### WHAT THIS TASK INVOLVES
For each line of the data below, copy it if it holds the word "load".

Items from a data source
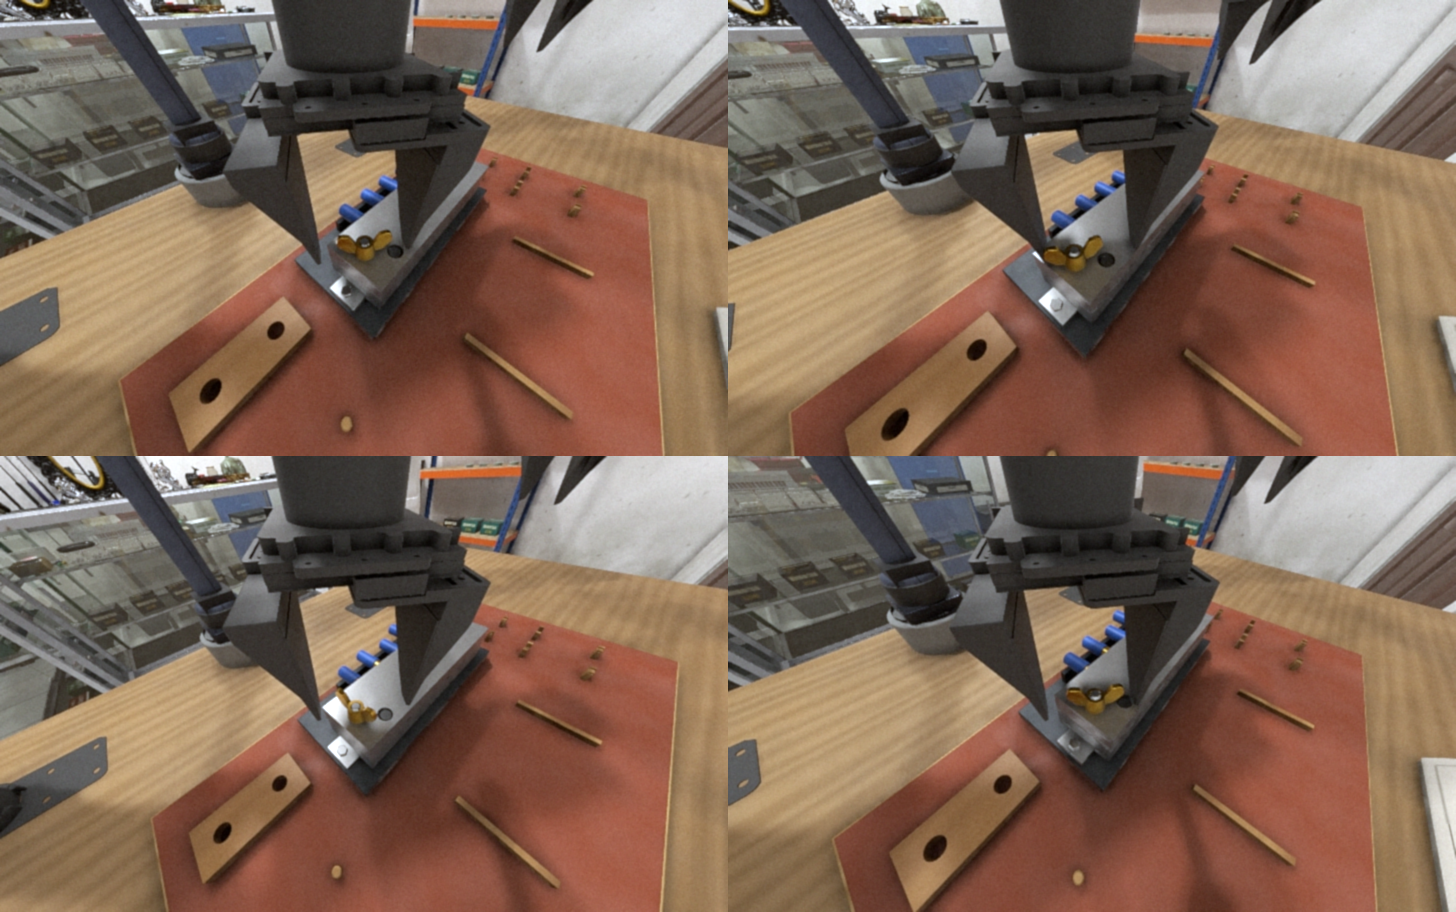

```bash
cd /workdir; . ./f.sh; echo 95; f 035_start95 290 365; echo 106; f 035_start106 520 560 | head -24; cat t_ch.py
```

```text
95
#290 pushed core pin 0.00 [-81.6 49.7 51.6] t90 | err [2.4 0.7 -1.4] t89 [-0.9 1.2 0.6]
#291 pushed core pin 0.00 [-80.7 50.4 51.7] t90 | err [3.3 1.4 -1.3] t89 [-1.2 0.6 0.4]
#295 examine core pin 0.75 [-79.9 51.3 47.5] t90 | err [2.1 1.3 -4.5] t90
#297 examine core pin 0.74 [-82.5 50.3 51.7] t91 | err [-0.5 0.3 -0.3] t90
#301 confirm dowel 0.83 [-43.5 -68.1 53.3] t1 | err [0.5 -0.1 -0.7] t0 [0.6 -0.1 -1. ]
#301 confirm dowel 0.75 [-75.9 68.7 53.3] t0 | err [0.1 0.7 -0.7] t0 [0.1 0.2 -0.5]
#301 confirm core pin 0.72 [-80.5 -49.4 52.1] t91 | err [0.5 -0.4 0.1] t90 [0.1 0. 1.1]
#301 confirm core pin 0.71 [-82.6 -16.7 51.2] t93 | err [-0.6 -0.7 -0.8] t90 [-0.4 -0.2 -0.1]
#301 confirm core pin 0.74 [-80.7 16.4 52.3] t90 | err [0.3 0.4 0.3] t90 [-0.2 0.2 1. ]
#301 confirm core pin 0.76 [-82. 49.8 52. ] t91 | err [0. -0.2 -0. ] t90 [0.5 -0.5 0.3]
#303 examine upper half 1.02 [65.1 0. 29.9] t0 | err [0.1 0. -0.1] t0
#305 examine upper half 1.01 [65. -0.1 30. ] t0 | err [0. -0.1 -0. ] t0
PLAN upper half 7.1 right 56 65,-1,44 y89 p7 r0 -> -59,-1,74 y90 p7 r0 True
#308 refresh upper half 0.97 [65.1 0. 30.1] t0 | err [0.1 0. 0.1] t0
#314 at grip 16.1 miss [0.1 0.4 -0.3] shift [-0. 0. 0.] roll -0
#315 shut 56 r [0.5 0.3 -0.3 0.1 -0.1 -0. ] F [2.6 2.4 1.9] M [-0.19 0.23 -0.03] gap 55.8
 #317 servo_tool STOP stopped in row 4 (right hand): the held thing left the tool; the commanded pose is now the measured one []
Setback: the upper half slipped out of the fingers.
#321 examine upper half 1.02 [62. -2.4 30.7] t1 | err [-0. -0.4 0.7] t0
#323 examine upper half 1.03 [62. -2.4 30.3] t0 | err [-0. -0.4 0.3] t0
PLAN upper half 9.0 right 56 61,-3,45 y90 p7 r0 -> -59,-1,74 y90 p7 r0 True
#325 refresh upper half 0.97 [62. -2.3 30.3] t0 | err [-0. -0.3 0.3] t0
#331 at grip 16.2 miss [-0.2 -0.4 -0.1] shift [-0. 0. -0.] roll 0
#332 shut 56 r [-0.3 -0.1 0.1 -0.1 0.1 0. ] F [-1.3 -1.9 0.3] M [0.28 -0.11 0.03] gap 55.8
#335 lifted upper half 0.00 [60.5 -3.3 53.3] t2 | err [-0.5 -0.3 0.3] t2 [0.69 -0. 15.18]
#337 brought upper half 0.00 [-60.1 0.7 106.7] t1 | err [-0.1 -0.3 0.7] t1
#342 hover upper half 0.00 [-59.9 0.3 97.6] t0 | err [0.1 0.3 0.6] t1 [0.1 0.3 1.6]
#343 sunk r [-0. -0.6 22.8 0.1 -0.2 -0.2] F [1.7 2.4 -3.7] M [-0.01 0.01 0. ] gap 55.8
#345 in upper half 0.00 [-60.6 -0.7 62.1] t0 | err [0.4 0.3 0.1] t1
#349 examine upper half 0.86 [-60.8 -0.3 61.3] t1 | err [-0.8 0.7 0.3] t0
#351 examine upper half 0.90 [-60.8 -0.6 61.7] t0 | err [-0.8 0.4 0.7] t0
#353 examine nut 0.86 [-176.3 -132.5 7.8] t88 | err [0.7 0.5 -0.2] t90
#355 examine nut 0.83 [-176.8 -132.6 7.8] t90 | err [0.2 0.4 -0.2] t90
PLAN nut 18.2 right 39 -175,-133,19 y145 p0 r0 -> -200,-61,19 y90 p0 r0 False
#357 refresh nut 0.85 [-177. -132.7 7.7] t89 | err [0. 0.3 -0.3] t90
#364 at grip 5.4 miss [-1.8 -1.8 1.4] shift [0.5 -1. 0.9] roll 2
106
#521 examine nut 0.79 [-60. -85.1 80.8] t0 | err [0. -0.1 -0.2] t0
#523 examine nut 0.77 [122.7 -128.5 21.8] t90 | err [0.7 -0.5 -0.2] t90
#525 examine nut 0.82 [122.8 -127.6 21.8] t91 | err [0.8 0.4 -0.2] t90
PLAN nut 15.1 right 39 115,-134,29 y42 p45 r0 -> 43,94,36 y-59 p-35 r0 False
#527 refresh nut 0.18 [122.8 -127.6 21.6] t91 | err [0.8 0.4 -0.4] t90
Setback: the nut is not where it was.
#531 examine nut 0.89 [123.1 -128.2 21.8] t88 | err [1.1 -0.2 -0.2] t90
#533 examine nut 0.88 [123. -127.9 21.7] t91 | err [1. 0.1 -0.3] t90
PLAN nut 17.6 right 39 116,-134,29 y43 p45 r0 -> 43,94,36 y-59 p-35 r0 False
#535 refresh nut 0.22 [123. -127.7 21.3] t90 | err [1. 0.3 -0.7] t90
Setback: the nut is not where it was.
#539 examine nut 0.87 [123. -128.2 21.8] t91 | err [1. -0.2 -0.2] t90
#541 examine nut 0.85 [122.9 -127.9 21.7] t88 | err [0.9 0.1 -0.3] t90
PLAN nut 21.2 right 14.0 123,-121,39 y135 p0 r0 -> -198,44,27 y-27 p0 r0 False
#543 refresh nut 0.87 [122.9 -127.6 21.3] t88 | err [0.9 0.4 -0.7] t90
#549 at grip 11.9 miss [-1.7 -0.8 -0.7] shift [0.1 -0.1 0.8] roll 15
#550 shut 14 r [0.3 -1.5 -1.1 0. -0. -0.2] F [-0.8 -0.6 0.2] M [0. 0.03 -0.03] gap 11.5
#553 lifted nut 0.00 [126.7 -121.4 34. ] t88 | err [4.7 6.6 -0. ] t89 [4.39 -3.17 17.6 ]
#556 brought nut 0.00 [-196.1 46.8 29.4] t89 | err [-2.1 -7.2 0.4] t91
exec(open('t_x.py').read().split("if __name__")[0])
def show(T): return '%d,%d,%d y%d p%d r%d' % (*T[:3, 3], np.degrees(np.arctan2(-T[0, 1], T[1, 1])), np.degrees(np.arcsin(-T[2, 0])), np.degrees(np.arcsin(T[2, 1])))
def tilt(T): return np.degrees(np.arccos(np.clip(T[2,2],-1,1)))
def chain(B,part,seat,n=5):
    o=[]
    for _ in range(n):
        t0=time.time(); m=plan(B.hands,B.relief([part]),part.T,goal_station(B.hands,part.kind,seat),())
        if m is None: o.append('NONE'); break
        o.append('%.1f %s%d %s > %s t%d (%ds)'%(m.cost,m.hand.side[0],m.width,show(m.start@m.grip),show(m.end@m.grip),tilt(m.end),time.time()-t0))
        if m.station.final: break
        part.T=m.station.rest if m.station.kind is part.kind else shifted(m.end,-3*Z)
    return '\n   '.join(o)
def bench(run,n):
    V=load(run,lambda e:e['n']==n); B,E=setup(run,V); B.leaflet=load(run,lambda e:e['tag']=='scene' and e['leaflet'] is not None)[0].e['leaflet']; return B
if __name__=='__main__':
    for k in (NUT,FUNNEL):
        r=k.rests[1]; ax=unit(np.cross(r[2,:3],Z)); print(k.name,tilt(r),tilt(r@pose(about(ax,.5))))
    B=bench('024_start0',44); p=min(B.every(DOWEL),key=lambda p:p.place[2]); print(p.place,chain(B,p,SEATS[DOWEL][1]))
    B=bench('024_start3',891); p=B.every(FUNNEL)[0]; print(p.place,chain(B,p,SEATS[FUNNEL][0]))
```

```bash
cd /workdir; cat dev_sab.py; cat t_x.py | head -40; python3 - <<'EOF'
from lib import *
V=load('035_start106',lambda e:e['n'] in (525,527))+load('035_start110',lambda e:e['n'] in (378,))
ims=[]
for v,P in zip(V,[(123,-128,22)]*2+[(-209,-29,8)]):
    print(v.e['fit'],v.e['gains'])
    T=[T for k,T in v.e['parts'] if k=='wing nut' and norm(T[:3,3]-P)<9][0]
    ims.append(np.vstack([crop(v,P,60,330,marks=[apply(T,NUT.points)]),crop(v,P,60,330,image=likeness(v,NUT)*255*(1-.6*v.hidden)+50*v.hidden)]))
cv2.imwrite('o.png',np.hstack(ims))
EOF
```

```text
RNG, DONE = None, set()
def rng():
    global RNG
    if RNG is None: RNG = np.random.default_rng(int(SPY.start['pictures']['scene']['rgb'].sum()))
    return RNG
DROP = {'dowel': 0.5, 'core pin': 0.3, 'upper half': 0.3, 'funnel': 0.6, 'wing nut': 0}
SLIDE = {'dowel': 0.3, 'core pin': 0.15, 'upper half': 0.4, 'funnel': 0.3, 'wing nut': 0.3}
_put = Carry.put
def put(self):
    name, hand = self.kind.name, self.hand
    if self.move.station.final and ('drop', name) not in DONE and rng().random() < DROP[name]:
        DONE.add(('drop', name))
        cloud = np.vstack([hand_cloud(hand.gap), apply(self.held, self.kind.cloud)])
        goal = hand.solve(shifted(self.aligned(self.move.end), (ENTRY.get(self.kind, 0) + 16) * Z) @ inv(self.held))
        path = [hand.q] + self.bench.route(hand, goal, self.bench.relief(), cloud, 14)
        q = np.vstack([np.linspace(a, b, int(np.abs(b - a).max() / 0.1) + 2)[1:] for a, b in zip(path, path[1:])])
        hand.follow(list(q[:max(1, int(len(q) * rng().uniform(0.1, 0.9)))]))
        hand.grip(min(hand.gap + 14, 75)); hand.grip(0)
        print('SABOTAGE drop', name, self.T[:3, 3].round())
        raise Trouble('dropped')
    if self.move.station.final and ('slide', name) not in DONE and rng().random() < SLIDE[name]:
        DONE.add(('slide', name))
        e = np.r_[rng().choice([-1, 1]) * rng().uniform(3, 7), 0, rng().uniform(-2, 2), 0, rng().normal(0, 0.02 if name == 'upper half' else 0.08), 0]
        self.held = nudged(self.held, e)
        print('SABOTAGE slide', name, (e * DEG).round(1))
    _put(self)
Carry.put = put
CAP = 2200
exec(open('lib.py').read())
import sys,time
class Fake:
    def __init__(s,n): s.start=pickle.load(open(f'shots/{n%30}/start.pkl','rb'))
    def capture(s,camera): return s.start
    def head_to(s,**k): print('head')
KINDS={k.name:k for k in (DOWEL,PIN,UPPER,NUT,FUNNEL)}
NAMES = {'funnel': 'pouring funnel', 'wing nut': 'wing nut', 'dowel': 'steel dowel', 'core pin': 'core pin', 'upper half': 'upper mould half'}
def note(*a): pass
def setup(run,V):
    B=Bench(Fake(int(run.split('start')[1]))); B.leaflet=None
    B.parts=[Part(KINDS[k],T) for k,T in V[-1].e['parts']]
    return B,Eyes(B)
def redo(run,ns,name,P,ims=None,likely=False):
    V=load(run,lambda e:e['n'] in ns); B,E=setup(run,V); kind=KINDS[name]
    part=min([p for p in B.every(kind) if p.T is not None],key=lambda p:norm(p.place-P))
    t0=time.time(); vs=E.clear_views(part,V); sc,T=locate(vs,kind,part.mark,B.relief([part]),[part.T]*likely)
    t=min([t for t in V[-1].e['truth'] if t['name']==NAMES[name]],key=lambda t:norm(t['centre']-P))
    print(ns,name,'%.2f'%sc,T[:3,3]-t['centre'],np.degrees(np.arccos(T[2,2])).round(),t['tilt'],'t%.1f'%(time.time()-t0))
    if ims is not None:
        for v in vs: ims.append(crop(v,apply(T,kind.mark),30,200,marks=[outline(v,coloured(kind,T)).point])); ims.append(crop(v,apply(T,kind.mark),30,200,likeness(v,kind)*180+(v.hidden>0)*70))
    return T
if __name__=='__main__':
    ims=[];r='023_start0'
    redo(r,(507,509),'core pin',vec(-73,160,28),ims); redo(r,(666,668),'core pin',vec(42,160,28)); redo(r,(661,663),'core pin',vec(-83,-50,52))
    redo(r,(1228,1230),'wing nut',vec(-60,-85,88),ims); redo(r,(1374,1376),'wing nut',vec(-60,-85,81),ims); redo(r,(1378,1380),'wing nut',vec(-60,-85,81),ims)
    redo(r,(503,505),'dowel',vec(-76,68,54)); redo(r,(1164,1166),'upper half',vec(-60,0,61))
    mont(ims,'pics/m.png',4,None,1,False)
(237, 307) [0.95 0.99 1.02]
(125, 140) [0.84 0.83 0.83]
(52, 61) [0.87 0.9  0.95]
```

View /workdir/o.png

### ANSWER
    V=load(run,lambda e:e['n']==n); B,E=setup(run,V); B.leaflet=load(run,lambda e:e['tag']=='scene' and e['leaflet'] is not None)[0].e['leaflet']; return B
V=load('035_start106',lambda e:e['n'] in (525,527))+load('035_start110',lambda e:e['n'] in (378,))
    def __init__(s,n): s.start=pickle.load(open(f'shots/{n%30}/start.pkl','rb'))
    V=load(run,lambda e:e['n'] in ns); B,E=setup(run,V); kind=KINDS[name]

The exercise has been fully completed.